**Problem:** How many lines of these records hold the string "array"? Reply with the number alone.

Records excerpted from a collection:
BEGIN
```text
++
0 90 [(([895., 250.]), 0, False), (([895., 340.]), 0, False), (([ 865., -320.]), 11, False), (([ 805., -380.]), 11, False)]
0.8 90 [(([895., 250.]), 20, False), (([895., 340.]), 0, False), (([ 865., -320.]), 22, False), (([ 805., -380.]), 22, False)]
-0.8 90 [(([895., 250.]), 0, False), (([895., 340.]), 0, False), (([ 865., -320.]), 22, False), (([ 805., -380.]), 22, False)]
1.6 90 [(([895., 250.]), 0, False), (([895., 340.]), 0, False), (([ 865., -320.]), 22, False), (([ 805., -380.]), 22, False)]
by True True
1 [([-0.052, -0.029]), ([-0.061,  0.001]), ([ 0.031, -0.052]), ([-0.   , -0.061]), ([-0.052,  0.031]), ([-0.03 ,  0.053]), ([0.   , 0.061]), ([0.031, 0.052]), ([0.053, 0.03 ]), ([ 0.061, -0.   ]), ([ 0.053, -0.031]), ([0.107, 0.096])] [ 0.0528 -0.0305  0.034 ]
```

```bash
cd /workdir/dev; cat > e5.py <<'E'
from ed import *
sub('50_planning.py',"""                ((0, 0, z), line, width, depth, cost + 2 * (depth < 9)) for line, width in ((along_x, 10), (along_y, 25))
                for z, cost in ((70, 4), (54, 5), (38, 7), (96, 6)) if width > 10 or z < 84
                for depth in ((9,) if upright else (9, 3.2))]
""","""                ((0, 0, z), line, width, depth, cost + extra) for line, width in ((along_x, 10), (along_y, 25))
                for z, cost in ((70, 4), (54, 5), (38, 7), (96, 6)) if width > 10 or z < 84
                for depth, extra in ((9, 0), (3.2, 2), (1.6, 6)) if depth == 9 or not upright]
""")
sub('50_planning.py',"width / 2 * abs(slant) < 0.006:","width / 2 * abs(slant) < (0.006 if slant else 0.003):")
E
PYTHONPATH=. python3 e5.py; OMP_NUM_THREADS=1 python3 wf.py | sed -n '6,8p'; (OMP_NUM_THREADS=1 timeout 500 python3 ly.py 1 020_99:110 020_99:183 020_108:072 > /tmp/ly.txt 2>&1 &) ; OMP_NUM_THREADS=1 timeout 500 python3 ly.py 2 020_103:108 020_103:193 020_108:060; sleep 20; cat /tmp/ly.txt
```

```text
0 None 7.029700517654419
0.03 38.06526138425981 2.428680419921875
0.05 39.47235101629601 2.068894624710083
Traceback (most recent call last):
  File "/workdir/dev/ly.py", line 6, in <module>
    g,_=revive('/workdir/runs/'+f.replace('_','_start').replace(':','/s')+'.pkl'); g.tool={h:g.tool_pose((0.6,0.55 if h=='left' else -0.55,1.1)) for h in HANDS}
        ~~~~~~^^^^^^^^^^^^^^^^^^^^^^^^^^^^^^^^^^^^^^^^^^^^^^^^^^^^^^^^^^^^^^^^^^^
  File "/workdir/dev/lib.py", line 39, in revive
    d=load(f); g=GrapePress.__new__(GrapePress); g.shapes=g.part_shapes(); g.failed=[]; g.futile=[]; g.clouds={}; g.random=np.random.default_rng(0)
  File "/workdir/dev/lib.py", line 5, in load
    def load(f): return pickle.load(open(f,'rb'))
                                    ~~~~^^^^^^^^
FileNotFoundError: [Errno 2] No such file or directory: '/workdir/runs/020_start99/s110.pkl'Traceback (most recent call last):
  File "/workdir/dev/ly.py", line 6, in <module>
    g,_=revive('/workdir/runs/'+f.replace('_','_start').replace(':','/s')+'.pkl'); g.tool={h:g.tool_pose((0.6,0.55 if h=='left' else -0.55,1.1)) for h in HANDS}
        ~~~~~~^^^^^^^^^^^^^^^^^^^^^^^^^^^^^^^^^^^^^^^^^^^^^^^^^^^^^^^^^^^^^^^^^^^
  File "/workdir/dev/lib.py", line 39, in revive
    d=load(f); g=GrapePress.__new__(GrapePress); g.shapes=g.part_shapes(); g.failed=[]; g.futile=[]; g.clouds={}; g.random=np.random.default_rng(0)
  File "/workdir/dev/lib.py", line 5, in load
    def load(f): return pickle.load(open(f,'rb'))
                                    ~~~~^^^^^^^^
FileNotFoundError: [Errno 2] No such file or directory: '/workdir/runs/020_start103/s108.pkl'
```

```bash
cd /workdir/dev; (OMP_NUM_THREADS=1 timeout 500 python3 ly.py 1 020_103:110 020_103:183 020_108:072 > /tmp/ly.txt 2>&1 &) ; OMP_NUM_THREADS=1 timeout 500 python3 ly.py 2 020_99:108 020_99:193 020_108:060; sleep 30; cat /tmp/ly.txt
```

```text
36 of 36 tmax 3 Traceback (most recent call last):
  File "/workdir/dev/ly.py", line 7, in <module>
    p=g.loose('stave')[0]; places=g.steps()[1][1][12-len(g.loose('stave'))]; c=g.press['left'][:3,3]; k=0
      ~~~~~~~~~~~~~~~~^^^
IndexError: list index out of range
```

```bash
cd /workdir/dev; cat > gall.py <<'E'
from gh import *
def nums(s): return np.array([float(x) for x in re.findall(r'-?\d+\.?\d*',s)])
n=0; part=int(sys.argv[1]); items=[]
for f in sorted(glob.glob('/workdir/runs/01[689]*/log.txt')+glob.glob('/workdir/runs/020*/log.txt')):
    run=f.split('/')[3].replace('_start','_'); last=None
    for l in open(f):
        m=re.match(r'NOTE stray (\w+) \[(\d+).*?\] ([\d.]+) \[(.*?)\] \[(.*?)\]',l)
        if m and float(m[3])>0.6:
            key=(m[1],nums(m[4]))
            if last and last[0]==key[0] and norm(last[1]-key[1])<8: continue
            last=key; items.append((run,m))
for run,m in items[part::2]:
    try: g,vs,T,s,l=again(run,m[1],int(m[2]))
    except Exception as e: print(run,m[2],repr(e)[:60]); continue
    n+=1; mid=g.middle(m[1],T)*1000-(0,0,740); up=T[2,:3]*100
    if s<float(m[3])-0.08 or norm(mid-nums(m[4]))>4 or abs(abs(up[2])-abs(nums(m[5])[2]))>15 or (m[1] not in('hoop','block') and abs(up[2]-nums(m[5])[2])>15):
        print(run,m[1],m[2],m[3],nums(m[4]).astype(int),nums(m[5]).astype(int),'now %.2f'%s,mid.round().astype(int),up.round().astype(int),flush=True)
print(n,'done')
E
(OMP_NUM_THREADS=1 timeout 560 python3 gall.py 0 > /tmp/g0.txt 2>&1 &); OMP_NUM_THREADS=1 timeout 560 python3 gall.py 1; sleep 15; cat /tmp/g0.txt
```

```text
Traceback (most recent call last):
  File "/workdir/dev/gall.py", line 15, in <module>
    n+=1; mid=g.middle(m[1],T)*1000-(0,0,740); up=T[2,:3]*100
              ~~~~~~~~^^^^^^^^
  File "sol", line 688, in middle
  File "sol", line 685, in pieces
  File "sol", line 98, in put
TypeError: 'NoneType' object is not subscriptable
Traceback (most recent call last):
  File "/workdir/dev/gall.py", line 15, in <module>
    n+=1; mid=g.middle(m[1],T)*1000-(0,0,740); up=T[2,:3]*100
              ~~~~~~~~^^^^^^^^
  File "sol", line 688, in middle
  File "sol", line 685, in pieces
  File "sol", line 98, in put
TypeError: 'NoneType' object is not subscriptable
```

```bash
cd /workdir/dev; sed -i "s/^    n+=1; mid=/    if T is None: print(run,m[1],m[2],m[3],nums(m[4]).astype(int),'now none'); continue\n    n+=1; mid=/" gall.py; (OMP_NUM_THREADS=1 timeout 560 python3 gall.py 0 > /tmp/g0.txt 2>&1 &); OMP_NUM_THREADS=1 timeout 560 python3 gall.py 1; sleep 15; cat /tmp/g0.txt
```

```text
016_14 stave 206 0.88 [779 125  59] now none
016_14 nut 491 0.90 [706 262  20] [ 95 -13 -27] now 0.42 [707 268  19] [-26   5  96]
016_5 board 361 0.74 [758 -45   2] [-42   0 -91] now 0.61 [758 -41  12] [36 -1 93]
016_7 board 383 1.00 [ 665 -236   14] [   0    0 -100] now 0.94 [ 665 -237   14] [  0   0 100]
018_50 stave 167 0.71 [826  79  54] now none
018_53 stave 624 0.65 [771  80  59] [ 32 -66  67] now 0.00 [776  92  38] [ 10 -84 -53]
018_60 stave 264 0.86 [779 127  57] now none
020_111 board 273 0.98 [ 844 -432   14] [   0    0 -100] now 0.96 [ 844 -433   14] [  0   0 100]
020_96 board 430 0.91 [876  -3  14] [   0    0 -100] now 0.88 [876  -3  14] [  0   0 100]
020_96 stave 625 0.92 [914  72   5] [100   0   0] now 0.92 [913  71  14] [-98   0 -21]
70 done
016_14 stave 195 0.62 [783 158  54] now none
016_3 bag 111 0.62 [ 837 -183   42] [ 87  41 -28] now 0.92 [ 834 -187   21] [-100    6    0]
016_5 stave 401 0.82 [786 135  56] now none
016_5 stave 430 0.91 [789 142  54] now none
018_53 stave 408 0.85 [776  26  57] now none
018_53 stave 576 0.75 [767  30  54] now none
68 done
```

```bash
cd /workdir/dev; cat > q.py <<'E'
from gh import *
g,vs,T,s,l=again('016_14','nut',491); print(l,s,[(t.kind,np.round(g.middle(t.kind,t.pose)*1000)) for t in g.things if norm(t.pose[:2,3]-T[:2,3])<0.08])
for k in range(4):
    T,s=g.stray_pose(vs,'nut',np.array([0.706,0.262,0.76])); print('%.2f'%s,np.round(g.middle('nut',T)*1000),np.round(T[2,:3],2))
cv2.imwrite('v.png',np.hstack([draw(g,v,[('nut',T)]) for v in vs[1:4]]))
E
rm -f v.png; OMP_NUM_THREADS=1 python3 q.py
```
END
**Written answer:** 2